The Working uses connected breathwork, which produces real physiological changes. This page explains what those changes are, when this practice is not appropriate, and what to do if something feels like too much. Read it once before your first session.
Connected breathwork — inhale flowing directly into exhale with no pause — alters blood CO₂ levels. As you breathe more rapidly than usual, carbon dioxide is expelled faster than it is produced. This is called hypocapnia. It is temporary and fully reversible the moment normal breathing resumes.
Hypocapnia produces a predictable set of physical responses. These are not signs of danger — they are the mechanism working as intended. The following effects are normal and expected:
Most commonly felt in the hands, face, and around the mouth. Caused by altered blood pH affecting nerve firing thresholds. Peaks during connected breathing and subsides within minutes of normal breathing resuming.
Low CO₂ causes mild vasoconstriction in cerebral blood vessels. This produces a floating or detached sensation. It is not dangerous. Sit or lie down before beginning — do not stand during a session.
Involuntary muscle contractions, most often in the hands — fingers may draw inward or cramp. This is a known physiological response to hypocapnia and resolves completely when breathing normalises. It is uncomfortable but not harmful.
Waves of grief, anger, fear, release, or euphoria may arise. This is the purpose of the practice. These states pass. If an emotion feels overwhelming, slow the breath immediately — five seconds in through the nose, five seconds out.
Temporary shifts in perception, visual phenomena, or a dreamlike quality to experience. These are expected effects of the theta and alpha frequencies combined with breathwork. They pass when the session ends.
Occasional and usually mild. If nausea is strong, stop the connected breathing and breathe slowly through the nose. Sitting upright rather than lying flat may help. The effect passes quickly.
The following conditions are contraindicated because the physiological changes produced by connected breathwork — altered CO₂ levels, vasoconstriction, elevated arousal, and altered states — may be harmful in these contexts. This list is not exhaustive. If you have a medical condition not listed here that affects your cardiovascular, neurological, or respiratory system, consult a physician before using The Working.
If you are currently in a mental health crisis or are working with acute trauma, please work with a licensed professional before using this practice independently.
After a Transmute session, patterns that have been worked are in a temporarily loosened state — the nervous system is open to re-encoding. This is the reconsolidation window. Research suggests it lasts several hours.
During this window, avoid situations that are likely to retrigger the pattern you worked. The sealed screen guidance suggests 20 minutes of physical movement — walking, dancing, anything that raises the heart rate — as a way to move the arousal through the body and stabilise the new state.

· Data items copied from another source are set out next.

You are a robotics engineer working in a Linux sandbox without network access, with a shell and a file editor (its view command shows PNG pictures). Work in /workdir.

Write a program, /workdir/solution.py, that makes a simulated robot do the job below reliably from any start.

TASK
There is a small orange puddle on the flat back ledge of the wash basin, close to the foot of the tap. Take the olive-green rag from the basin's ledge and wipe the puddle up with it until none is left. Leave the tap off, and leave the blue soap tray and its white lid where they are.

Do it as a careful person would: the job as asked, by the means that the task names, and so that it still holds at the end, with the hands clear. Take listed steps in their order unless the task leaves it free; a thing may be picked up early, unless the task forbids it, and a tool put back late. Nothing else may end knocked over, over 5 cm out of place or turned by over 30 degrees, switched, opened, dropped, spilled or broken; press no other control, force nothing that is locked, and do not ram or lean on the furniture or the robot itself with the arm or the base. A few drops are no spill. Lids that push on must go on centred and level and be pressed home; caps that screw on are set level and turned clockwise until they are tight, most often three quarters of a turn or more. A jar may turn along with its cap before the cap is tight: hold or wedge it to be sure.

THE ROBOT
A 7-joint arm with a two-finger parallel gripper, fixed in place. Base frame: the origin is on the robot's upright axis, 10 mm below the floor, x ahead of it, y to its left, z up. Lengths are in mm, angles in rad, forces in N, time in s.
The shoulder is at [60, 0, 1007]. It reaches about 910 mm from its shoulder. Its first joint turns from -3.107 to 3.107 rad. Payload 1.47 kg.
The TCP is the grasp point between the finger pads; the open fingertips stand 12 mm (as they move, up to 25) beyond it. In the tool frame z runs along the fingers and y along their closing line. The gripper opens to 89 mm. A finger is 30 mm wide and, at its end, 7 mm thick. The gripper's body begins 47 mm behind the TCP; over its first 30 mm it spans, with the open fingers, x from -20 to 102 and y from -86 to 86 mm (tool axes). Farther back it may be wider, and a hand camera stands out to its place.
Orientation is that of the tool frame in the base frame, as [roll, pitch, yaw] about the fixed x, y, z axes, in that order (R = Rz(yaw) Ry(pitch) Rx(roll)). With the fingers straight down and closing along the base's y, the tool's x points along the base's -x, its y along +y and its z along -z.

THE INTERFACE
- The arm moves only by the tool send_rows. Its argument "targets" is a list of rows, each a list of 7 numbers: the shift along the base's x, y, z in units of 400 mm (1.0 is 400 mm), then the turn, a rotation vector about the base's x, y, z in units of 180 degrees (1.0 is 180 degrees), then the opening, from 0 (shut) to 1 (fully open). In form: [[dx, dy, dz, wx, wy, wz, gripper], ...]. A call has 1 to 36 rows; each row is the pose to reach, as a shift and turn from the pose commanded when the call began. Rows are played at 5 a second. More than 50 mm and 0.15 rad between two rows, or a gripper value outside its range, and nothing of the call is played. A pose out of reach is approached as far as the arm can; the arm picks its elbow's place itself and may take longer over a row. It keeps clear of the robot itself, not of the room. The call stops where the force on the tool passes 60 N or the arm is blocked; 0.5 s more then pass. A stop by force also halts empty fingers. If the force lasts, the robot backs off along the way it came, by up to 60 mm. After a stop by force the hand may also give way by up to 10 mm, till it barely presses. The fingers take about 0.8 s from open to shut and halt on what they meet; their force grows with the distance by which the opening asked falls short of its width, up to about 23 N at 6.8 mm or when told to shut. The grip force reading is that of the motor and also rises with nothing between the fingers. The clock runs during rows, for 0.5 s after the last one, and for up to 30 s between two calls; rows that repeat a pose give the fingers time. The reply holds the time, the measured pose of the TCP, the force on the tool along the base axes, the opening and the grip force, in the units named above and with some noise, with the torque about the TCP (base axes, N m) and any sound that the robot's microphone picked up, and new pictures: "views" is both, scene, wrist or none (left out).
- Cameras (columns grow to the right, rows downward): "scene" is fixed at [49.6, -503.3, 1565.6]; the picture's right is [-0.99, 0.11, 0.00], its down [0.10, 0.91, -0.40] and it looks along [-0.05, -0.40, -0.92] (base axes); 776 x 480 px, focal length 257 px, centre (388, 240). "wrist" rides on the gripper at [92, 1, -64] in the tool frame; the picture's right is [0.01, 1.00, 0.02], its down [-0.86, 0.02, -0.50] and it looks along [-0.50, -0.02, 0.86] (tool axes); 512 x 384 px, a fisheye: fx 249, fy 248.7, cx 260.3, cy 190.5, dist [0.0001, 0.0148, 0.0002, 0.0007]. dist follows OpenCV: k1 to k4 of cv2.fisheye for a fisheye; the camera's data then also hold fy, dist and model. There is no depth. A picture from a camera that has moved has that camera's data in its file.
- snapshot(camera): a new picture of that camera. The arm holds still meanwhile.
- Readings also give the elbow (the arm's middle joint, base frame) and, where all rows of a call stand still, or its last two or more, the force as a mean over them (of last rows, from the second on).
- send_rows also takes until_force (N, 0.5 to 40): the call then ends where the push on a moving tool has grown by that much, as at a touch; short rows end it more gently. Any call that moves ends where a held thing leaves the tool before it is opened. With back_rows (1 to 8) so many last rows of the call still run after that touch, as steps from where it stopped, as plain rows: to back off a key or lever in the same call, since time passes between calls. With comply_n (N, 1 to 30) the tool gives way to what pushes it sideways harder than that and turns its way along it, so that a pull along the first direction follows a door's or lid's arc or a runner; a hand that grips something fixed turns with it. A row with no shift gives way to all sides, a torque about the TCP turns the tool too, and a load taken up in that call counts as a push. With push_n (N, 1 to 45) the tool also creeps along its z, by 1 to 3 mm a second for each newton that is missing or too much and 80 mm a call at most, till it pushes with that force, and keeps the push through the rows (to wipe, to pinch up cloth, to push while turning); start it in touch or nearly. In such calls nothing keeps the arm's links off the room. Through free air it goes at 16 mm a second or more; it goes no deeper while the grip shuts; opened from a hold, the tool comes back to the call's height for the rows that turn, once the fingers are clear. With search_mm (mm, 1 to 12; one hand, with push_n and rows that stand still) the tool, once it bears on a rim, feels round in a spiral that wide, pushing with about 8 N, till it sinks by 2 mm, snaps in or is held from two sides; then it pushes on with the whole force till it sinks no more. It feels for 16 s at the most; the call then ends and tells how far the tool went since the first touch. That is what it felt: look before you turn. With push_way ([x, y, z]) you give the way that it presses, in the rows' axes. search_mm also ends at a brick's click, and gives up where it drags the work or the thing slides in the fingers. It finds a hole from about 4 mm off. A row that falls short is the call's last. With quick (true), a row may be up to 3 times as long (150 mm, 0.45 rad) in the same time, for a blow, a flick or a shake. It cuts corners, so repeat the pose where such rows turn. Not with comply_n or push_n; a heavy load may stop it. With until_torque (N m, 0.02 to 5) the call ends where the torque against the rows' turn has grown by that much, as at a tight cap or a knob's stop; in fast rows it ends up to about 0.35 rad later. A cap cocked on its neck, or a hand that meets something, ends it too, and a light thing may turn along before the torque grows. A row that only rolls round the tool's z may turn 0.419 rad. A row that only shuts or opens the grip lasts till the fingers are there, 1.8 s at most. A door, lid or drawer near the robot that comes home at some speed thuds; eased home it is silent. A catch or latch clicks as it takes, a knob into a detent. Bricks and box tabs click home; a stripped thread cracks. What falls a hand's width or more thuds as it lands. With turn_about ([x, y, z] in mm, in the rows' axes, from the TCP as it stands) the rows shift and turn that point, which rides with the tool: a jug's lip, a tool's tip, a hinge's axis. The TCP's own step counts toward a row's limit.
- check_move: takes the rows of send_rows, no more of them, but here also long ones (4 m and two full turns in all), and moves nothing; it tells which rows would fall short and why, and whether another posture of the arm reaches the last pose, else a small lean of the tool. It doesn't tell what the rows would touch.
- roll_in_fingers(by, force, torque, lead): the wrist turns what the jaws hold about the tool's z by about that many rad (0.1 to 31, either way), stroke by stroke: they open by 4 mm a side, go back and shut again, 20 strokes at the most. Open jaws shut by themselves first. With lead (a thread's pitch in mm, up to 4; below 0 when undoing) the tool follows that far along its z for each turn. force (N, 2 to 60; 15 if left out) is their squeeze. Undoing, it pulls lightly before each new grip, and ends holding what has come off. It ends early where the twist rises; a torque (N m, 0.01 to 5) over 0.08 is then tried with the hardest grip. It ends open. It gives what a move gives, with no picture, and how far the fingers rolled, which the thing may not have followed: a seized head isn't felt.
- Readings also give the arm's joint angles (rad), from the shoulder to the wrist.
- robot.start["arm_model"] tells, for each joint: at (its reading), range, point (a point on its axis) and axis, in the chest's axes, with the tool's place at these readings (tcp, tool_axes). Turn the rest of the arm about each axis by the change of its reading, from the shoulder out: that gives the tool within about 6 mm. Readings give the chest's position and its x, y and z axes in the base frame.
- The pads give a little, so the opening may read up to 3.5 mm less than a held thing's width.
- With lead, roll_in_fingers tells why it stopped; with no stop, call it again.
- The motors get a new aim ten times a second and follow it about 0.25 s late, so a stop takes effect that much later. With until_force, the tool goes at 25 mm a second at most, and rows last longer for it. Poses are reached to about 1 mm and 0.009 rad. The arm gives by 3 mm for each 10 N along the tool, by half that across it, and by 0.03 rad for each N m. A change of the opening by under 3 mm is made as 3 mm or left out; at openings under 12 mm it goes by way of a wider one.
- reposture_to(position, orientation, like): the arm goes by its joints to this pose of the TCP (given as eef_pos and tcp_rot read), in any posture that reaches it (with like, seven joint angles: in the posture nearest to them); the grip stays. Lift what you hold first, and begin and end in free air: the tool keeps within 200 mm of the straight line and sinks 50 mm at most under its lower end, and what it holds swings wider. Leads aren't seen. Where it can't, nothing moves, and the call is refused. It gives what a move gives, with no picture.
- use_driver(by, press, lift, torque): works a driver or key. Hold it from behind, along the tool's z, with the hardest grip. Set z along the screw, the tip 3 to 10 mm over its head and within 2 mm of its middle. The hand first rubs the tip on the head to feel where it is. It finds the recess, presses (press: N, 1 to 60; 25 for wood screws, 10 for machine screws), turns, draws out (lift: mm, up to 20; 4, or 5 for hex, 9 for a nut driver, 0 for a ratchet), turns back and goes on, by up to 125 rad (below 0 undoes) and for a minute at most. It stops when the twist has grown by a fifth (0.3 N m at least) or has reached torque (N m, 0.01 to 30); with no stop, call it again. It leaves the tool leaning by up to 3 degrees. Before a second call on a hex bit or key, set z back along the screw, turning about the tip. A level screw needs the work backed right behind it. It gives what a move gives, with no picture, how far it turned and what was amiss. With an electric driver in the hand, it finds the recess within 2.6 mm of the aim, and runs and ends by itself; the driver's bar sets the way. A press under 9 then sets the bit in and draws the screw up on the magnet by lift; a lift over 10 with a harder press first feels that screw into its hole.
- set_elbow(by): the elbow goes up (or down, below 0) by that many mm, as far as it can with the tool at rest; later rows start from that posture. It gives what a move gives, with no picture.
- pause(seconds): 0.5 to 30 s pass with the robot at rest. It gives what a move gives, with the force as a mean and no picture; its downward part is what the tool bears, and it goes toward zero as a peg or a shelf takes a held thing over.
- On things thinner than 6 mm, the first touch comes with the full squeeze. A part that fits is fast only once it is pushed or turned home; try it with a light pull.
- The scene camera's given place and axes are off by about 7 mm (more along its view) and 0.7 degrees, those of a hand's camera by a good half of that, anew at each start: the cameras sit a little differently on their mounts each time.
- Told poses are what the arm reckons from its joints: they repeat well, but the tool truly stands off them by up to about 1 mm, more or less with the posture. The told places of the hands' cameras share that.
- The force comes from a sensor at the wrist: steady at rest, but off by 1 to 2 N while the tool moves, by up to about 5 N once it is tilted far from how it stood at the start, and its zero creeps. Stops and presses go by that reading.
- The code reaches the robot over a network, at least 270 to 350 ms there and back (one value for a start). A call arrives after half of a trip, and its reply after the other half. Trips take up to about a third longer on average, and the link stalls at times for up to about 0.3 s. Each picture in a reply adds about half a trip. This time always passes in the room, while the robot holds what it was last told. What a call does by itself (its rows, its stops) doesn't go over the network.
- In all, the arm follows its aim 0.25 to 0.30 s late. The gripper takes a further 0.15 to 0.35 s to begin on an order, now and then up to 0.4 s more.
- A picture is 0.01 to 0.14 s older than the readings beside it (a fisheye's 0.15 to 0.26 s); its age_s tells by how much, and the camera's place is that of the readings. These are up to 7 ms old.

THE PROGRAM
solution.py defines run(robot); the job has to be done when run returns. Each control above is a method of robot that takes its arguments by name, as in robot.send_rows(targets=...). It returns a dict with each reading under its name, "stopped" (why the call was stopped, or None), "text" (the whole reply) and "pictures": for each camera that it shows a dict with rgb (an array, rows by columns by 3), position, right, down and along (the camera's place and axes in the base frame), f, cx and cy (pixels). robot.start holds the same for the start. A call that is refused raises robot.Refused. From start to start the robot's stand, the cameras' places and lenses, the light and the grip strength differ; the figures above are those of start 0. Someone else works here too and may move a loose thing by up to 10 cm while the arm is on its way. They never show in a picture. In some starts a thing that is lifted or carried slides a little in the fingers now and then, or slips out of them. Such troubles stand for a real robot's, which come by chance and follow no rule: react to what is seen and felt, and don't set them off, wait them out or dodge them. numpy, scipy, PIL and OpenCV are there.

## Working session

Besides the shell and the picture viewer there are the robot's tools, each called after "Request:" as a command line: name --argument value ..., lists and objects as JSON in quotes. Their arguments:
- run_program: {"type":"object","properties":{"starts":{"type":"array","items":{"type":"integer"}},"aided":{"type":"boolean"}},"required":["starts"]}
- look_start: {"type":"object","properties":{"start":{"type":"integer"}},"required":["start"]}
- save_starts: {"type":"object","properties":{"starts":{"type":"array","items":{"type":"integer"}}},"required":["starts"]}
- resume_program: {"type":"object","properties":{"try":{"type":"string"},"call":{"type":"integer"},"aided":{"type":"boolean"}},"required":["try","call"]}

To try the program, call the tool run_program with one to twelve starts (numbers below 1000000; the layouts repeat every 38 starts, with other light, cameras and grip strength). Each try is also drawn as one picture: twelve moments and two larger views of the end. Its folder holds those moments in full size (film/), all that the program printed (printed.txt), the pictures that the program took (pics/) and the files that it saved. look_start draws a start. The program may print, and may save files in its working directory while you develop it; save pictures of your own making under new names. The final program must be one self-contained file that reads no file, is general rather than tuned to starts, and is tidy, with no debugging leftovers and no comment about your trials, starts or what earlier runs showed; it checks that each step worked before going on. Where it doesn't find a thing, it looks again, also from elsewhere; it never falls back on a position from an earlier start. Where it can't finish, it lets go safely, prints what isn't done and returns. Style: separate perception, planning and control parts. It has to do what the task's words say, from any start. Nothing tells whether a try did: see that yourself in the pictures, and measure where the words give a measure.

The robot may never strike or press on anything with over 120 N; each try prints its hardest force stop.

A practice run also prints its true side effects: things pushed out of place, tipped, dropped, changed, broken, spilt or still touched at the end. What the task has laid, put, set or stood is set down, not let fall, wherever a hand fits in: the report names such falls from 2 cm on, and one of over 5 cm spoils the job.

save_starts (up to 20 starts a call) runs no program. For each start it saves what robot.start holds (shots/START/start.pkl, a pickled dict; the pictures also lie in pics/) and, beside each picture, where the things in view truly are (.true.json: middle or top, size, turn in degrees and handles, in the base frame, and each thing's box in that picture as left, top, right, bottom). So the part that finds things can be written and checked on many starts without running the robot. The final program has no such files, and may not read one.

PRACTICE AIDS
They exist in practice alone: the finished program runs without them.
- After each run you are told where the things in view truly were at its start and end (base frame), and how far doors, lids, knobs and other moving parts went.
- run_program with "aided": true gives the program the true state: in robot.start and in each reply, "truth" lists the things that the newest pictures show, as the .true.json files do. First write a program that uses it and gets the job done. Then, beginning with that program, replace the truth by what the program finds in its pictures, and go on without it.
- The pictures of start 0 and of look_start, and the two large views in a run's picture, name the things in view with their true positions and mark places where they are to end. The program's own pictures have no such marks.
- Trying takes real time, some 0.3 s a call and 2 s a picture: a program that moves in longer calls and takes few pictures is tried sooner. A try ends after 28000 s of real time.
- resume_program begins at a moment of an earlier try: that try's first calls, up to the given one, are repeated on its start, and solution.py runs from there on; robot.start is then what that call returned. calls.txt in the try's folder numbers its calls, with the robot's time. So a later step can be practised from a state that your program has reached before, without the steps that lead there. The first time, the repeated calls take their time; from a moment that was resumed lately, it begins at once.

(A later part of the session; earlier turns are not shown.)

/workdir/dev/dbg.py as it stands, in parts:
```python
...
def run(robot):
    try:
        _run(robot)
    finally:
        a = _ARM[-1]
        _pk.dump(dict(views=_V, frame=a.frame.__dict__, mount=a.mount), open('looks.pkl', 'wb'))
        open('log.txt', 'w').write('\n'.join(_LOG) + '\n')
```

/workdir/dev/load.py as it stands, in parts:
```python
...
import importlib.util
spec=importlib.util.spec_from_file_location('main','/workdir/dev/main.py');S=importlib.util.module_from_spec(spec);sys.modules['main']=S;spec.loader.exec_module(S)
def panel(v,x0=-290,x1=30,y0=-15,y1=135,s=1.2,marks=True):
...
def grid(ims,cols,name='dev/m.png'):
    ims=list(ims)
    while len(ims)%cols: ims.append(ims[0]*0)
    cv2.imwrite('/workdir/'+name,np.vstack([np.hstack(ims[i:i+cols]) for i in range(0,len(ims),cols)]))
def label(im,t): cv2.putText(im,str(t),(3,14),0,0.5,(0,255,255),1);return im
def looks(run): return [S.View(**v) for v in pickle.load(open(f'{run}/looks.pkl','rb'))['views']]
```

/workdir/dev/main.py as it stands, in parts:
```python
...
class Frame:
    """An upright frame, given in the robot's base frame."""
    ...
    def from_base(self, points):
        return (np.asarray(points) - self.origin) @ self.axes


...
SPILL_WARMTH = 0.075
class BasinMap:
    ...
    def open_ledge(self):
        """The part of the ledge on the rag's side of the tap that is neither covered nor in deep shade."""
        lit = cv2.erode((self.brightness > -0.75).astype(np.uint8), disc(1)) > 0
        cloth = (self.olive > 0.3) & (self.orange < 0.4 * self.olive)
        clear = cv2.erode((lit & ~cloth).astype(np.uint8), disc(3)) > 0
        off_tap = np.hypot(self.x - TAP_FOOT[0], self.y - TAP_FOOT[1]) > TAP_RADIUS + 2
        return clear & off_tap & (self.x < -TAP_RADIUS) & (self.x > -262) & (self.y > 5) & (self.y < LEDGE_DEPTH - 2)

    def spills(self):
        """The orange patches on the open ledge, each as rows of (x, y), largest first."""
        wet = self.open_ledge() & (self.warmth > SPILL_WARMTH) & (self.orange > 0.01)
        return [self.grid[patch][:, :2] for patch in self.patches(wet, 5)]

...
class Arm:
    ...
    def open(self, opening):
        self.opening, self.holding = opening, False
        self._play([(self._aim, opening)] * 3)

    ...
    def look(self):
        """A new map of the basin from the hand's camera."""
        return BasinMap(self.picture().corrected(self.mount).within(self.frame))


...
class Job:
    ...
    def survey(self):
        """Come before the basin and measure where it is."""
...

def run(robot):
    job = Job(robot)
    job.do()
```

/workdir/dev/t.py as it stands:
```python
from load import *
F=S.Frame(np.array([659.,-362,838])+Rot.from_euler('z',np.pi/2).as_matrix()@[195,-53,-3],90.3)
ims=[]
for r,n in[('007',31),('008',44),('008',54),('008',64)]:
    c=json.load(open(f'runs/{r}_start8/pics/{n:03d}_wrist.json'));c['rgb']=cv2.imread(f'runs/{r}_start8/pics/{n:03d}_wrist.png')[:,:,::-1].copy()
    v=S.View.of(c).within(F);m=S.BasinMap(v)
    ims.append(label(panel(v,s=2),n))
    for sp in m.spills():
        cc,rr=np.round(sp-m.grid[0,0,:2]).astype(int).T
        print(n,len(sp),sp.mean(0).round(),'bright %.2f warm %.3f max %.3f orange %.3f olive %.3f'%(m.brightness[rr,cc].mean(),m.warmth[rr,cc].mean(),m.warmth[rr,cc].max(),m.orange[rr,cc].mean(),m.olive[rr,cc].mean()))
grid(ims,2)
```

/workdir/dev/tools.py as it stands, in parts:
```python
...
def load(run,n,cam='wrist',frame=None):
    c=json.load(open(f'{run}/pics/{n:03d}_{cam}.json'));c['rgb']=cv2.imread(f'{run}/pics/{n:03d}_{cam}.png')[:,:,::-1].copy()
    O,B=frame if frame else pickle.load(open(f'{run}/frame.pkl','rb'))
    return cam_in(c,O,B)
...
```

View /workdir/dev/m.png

Strong emotional states may persist for up to 24 hours after an intensive session. This is normal and part of the processing. Journalling, physical movement, and time outdoors support integration. Avoid alcohol and cannabis during this period — both can interfere with the consolidation process.
End the session immediately and seek medical attention if you experience:
If you are experiencing a mental health crisis after a session, please contact a crisis line or mental health professional. The Working is a self-directed instrument — it is not a substitute for clinical care.
International Association for Suicide Prevention: crisis centre directory · Samaritans (UK): 116 123 · Crisis Text Line (US): text HOME to 741741
The Monroe Institute's Gateway Experience — the most documented binaural entrainment programme of the twentieth century — explicitly structures its work across six sequential albums of exercises, each building on the last. The instruction throughout is that the depth of the experience depends on the brain learning to follow the frequencies, which improves with repetition.
The same principle applies here. The Working uses the same fundamental technology as the Gateway programme — binaural beats, altered breath, progressive states — and the same expectation is warranted: the first session may produce only mild effects. This is not the practice failing. It is the nervous system learning the protocol.
What this means practically: if your first session produced tingling and some lightheadedness but little else, that is a successful first session. The deeper material — imagery, emotional release, genuine state shift — tends to emerge from the second or third session onward as the nervous system recognises and follows the structure.
The five-minute taster exists to give you a real physiological experience of the practice before committing. The full session — starting at ten minutes — is where the state becomes substantially more available. Most users report a marked shift in depth between their first and third full sessions.
The Working is a self-directed personal practice tool. It is not a medical device, a therapeutic intervention, or a substitute for professional mental health or medical care. It does not diagnose, treat, or cure any condition.
By using The Working, you confirm that none of the listed contraindications apply to you, that you have read and understood this precautions page, that you assume full personal responsibility for your use of this instrument and any effects that arise from it, and that you release the creators of The Working from all liability to the fullest extent permitted by applicable law.
If you are unsure whether this practice is appropriate for you, consult a qualified health professional before proceeding.